Swiss banking officials say the sector appears to have turned the corner after several lean years, predicting moderately improved end of year results.

However, they warn that earnings growth will slow in the second half of 2004 after a run of record profits in the first six months.

“The high point of this year’s global economic rally appears to be past,” said Pierre Mirabaud, chairman of the Swiss Bankers Association (SBA), at Wednesday’s annual media conference in Zurich.

“Rising oil prices and continuing tension in the Middle East have dampened economic optimism, and the Swiss economy cannot uncouple itself from this development.”

However, Mirabaud predicted “moderate” earnings growth for the Swiss banking sector over the year as a whole, adding that staffing levels would probably stabilise at around the 100,000 mark.

He said that while the period 2001-2003 had seen overcapacity followed by reduced staffing levels, a sector-wide survey showed that this trend had ended in 2004.

The SBA chairman added that Swiss banks had already “consolidated” much more than neighbouring European countries during the 1990s, and that the process was now largely complete.

The Swiss banking sector is the largest single branch of the Swiss economy, representing nearly 11 per cent of total economic output – roughly twice as high as in France, Germany or the United States.

First survey

Mirabaud’s comments came during the presentation of a comprehensive, first-ever survey on the short-term prospects for the Swiss banking sector.

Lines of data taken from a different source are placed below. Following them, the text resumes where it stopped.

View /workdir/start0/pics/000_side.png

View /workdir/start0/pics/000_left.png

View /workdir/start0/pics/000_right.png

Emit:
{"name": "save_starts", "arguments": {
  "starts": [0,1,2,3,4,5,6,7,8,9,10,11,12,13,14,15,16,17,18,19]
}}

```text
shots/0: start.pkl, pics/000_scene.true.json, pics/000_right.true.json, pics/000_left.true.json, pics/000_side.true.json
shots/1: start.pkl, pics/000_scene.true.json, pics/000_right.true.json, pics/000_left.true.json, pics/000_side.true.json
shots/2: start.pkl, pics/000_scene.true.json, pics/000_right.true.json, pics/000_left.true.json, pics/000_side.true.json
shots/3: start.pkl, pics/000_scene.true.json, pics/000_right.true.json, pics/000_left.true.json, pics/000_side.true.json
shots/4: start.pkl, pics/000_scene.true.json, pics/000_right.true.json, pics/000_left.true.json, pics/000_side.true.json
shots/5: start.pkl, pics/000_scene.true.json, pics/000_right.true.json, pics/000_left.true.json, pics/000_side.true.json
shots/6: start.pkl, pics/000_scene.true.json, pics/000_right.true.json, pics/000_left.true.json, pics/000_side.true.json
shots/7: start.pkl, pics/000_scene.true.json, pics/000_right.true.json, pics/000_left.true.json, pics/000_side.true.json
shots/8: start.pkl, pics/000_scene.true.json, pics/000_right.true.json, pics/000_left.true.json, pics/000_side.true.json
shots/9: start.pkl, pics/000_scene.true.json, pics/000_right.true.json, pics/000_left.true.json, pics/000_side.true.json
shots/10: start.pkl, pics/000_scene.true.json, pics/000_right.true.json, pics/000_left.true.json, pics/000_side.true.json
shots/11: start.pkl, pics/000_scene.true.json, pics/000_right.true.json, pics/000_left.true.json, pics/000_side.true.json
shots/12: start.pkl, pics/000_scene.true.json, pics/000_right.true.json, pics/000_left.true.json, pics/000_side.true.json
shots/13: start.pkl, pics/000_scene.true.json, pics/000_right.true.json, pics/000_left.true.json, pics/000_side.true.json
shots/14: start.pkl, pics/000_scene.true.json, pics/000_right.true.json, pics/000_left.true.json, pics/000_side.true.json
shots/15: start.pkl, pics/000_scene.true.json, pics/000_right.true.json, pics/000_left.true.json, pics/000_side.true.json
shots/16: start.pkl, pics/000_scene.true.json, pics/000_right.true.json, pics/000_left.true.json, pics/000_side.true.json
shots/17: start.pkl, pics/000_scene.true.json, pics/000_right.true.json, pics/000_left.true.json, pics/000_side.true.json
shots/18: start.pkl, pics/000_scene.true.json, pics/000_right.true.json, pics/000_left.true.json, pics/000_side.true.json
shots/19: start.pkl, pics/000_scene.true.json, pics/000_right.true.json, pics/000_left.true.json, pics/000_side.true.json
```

The “Banking Barometer”, which was prepared in collaboration with BAK Basel Economics, will be published every September, and aims to summarise prospects for the sector as a whole over the following six months.

SBA chief executive Urs Roth told the conference that Swiss banking leaders had renewed confidence in the future, following the successful conclusion of this year’s second round of bilateral agreements with the European Union.

He said Swiss banks supported the accords on taxation of interest income, fraud and cross-border controls “without any ifs or buts”.

Roth called on Swiss politicians and voters to ensure that they came into force as soon as possible.

“The result as a whole is balanced, the concessions are acceptable, and – something of decisive importance for us – bank customer secrecy stays guaranteed on a long-term basis,” he said.

swissinfo, Chris Lewis in Zurich

The SBA says the Swiss banking sector is on the up after three years of poor financial results and job losses.

However, it warns that Swiss banks cannot remain unaffected by the current slow-down in the world economy and global stock markets.

While future growth will only be moderate, the number of jobs in the sector is set to stabilise.

The Swiss banking sector is the single largest contributor to Swiss GDP.
It accounts for nearly 11 per cent of the total – much higher than in most other countries.
It employs roughly 100,000 people directly, and up to twice as many indirectly.
The SBA estimates that Swiss banks contribute 12 per cent to total national taxation income.